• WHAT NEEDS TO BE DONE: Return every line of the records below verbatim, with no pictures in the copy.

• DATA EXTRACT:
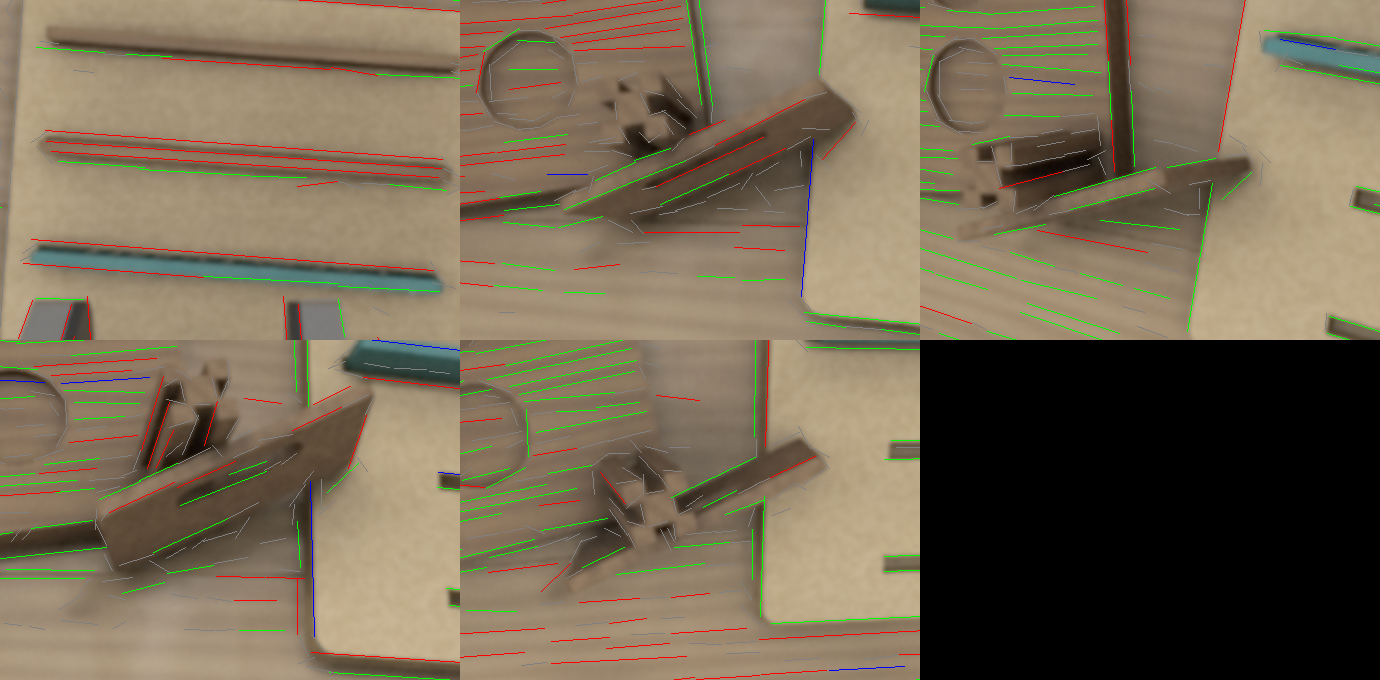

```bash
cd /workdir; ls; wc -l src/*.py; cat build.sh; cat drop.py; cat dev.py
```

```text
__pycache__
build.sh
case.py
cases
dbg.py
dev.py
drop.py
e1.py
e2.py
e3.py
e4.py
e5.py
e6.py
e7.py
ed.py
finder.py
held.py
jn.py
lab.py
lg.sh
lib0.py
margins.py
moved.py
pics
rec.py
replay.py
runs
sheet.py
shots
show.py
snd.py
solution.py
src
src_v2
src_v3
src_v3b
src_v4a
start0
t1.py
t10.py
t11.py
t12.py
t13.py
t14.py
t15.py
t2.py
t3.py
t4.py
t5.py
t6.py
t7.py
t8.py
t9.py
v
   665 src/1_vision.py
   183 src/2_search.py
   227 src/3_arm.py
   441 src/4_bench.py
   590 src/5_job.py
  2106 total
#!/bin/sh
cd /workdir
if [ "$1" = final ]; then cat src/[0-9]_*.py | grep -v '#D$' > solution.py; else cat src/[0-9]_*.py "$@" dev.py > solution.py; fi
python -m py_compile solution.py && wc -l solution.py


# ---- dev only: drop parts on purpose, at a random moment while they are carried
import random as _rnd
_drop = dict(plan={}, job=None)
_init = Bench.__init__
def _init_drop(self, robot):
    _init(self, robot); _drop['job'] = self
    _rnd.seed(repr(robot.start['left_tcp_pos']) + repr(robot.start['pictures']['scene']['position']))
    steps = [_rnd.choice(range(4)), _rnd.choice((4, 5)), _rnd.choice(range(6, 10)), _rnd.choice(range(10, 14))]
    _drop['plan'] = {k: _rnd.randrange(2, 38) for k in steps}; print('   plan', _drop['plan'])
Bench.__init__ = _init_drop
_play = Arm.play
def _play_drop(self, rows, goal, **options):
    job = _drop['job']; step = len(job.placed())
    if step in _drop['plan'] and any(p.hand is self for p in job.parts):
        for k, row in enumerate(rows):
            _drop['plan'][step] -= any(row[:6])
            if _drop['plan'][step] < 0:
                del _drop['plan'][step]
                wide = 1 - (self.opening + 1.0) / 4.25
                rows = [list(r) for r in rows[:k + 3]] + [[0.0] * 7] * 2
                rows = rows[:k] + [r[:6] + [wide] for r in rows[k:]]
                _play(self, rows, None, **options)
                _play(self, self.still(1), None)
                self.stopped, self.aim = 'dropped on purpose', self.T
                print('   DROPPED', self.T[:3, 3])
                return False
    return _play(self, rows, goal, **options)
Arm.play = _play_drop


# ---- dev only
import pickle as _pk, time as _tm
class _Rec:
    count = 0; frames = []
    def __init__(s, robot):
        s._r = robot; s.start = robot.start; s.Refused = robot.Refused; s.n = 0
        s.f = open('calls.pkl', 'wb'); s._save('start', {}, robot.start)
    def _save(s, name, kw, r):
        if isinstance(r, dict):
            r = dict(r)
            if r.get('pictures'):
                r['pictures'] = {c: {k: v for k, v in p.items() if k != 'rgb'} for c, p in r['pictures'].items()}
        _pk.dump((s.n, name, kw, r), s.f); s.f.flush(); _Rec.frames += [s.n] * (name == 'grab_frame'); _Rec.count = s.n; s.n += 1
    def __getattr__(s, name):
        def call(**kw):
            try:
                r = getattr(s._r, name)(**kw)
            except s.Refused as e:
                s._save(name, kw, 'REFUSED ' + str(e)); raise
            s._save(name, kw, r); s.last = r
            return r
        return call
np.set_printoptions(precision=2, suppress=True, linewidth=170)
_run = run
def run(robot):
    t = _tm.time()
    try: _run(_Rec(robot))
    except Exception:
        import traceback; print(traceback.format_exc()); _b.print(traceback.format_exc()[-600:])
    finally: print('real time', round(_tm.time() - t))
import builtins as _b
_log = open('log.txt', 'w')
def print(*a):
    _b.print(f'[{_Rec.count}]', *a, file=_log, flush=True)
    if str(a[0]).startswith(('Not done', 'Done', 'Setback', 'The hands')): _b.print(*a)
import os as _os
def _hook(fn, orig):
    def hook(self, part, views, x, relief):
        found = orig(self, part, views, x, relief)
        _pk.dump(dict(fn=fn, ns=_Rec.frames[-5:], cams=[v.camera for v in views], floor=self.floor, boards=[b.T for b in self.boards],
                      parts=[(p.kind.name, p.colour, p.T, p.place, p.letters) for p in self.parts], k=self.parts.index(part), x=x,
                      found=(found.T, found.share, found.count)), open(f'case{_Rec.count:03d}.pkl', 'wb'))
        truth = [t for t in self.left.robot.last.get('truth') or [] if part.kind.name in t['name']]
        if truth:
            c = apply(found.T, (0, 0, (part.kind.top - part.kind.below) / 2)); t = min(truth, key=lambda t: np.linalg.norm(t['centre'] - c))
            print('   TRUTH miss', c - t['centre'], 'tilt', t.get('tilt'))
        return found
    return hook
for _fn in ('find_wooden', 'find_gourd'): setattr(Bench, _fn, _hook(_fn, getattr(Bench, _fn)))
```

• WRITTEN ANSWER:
```bash
cd /workdir; ls; wc -l src/*.py; cat build.sh; cat drop.py; cat dev.py
```

```text
__pycache__
build.sh
case.py
cases
dbg.py
dev.py
drop.py
e1.py
e2.py
e3.py
e4.py
e5.py
e6.py
e7.py
ed.py
finder.py
held.py
jn.py
lab.py
lg.sh
lib0.py
margins.py
moved.py
pics
rec.py
replay.py
runs
sheet.py
shots
show.py
snd.py
solution.py
src
src_v2
src_v3
src_v3b
src_v4a
start0
t1.py
t10.py
t11.py
t12.py
t13.py
t14.py
t15.py
t2.py
t3.py
t4.py
t5.py
t6.py
t7.py
t8.py
t9.py
v
   665 src/1_vision.py
   183 src/2_search.py
   227 src/3_arm.py
   441 src/4_bench.py
   590 src/5_job.py
  2106 total
#!/bin/sh
cd /workdir
if [ "$1" = final ]; then cat src/[0-9]_*.py | grep -v '#D$' > solution.py; else cat src/[0-9]_*.py "$@" dev.py > solution.py; fi
python -m py_compile solution.py && wc -l solution.py


# ---- dev only: drop parts on purpose, at a random moment while they are carried
import random as _rnd
_drop = dict(plan={}, job=None)
_init = Bench.__init__
def _init_drop(self, robot):
    _init(self, robot); _drop['job'] = self
    _rnd.seed(repr(robot.start['left_tcp_pos']) + repr(robot.start['pictures']['scene']['position']))
    steps = [_rnd.choice(range(4)), _rnd.choice((4, 5)), _rnd.choice(range(6, 10)), _rnd.choice(range(10, 14))]
    _drop['plan'] = {k: _rnd.randrange(2, 38) for k in steps}; print('   plan', _drop['plan'])
Bench.__init__ = _init_drop
_play = Arm.play
def _play_drop(self, rows, goal, **options):
    job = _drop['job']; step = len(job.placed())
    if step in _drop['plan'] and any(p.hand is self for p in job.parts):
        for k, row in enumerate(rows):
            _drop['plan'][step] -= any(row[:6])
            if _drop['plan'][step] < 0:
                del _drop['plan'][step]
                wide = 1 - (self.opening + 1.0) / 4.25
                rows = [list(r) for r in rows[:k + 3]] + [[0.0] * 7] * 2
                rows = rows[:k] + [r[:6] + [wide] for r in rows[k:]]
                _play(self, rows, None, **options)
                _play(self, self.still(1), None)
                self.stopped, self.aim = 'dropped on purpose', self.T
                print('   DROPPED', self.T[:3, 3])
                return False
    return _play(self, rows, goal, **options)
Arm.play = _play_drop


# ---- dev only
import pickle as _pk, time as _tm
class _Rec:
    count = 0; frames = []
    def __init__(s, robot):
        s._r = robot; s.start = robot.start; s.Refused = robot.Refused; s.n = 0
        s.f = open('calls.pkl', 'wb'); s._save('start', {}, robot.start)
    def _save(s, name, kw, r):
        if isinstance(r, dict):
            r = dict(r)
            if r.get('pictures'):
                r['pictures'] = {c: {k: v for k, v in p.items() if k != 'rgb'} for c, p in r['pictures'].items()}
        _pk.dump((s.n, name, kw, r), s.f); s.f.flush(); _Rec.frames += [s.n] * (name == 'grab_frame'); _Rec.count = s.n; s.n += 1
    def __getattr__(s, name):
        def call(**kw):
            try:
                r = getattr(s._r, name)(**kw)
            except s.Refused as e:
                s._save(name, kw, 'REFUSED ' + str(e)); raise
            s._save(name, kw, r); s.last = r
            return r
        return call
np.set_printoptions(precision=2, suppress=True, linewidth=170)
_run = run
def run(robot):
    t = _tm.time()
    try: _run(_Rec(robot))
    except Exception:
        import traceback; print(traceback.format_exc()); _b.print(traceback.format_exc()[-600:])
    finally: print('real time', round(_tm.time() - t))
import builtins as _b
_log = open('log.txt', 'w')
def print(*a):
    _b.print(f'[{_Rec.count}]', *a, file=_log, flush=True)
    if str(a[0]).startswith(('Not done', 'Done', 'Setback', 'The hands')): _b.print(*a)
import os as _os
def _hook(fn, orig):
    def hook(self, part, views, x, relief):
        found = orig(self, part, views, x, relief)
        _pk.dump(dict(fn=fn, ns=_Rec.frames[-5:], cams=[v.camera for v in views], floor=self.floor, boards=[b.T for b in self.boards],
                      parts=[(p.kind.name, p.colour, p.T, p.place, p.letters) for p in self.parts], k=self.parts.index(part), x=x,
                      found=(found.T, found.share, found.count)), open(f'case{_Rec.count:03d}.pkl', 'wb'))
        truth = [t for t in self.left.robot.last.get('truth') or [] if part.kind.name in t['name']]
        if truth:
            c = apply(found.T, (0, 0, (part.kind.top - part.kind.below) / 2)); t = min(truth, key=lambda t: np.linalg.norm(t['centre'] - c))
            print('   TRUTH miss', c - t['centre'], 'tilt', t.get('tilt'))
        return found
    return hook
for _fn in ('find_wooden', 'find_gourd'): setattr(Bench, _fn, _hook(_fn, getattr(Bench, _fn)))
```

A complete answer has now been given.